In my state of Illinois, we found 12 people on death row who were innocent people, and the Republican governor pardoned them after the evidence came out.
Tell me in that context, as you look at this, and talk about what appeared to be a very sterile and bloodless process, as you answered Senator Grassley, tell me goes through your mind and your heart when you think about addressing the death penalty, what happened in the Herrera case, and what we should look to from the court in the future when it comes to the Eighth Amendment and the death penalty.
ROBERTS: Well, I think it's important, first of all, to appreciate that the issue in the Herrera case I think was misportrayed as an issue of actual innocence. The issue in the Herrera case is: At what point should new claims, in this case the claim after his brother died -- "Well, guess what? I didn't do it, my brother did it, and he's dead now." That is to some extent a claim of innocence. But it's the sort of claim that did not have, as the courts determined there, sufficient factual support to be taken seriously.

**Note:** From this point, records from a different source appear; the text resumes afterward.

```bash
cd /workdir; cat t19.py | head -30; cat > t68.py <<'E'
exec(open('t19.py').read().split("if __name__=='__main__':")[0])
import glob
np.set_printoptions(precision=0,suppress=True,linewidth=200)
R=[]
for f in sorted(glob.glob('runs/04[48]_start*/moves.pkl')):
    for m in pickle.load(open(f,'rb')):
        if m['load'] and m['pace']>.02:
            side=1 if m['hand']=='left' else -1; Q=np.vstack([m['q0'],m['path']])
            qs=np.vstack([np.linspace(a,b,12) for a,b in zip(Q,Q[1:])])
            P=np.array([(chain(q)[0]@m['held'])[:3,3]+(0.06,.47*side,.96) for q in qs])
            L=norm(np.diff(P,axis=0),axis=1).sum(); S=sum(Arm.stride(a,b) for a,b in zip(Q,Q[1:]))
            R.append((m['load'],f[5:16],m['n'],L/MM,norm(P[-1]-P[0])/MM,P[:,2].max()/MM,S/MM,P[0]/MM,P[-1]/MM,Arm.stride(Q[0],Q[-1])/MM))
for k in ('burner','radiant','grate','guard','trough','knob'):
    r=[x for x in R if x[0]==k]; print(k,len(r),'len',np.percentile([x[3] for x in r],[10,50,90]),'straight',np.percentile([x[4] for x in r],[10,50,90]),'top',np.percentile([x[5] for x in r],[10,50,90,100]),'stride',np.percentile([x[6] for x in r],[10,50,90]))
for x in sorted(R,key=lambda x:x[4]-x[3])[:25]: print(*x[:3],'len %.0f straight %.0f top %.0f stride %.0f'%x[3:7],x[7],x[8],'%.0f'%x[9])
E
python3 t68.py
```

That's quite different from a claim, for example, of the DNA evidence. Now, that's an issue that's working its way up and I don't know want to comment on it other than to say that it seems to me that that type of claim, that somebody who just died was the actual murderer, is different from the scientific issue. They're just different cases.
So I don't think that one should be taken as suggesting a view on the other.
Obviously, any case involving the death penalty is different. The court has recognized that. The irrevocability calls for the most careful scrutiny.
It is not an area in which I've had to consider cases as a judge up to this point.
And I certainly know the magnitude of the concern and the scrutiny that all of the justices bring to that question. It's just different than other cases. There's no doubt about that.
And DNA evidence obviously I think is a very important and critical issue.
No one wants an innocent person executed, period. And the availability of that type of evidence, that opportunity in some cases I think is something that's a very significant development in the law.
Now, as I said, there are cases coming up in there, so I don't want to say anything further on that.
DURBIN: I understand that.
It is unfortunate that the decision was made by the White House not to provide the memos and writings on the 16 cases when you served as deputy solicitor general. This was one of the cases, Herrera.
And so we might have learned a little more about the thinking at that time that led to your conclusion.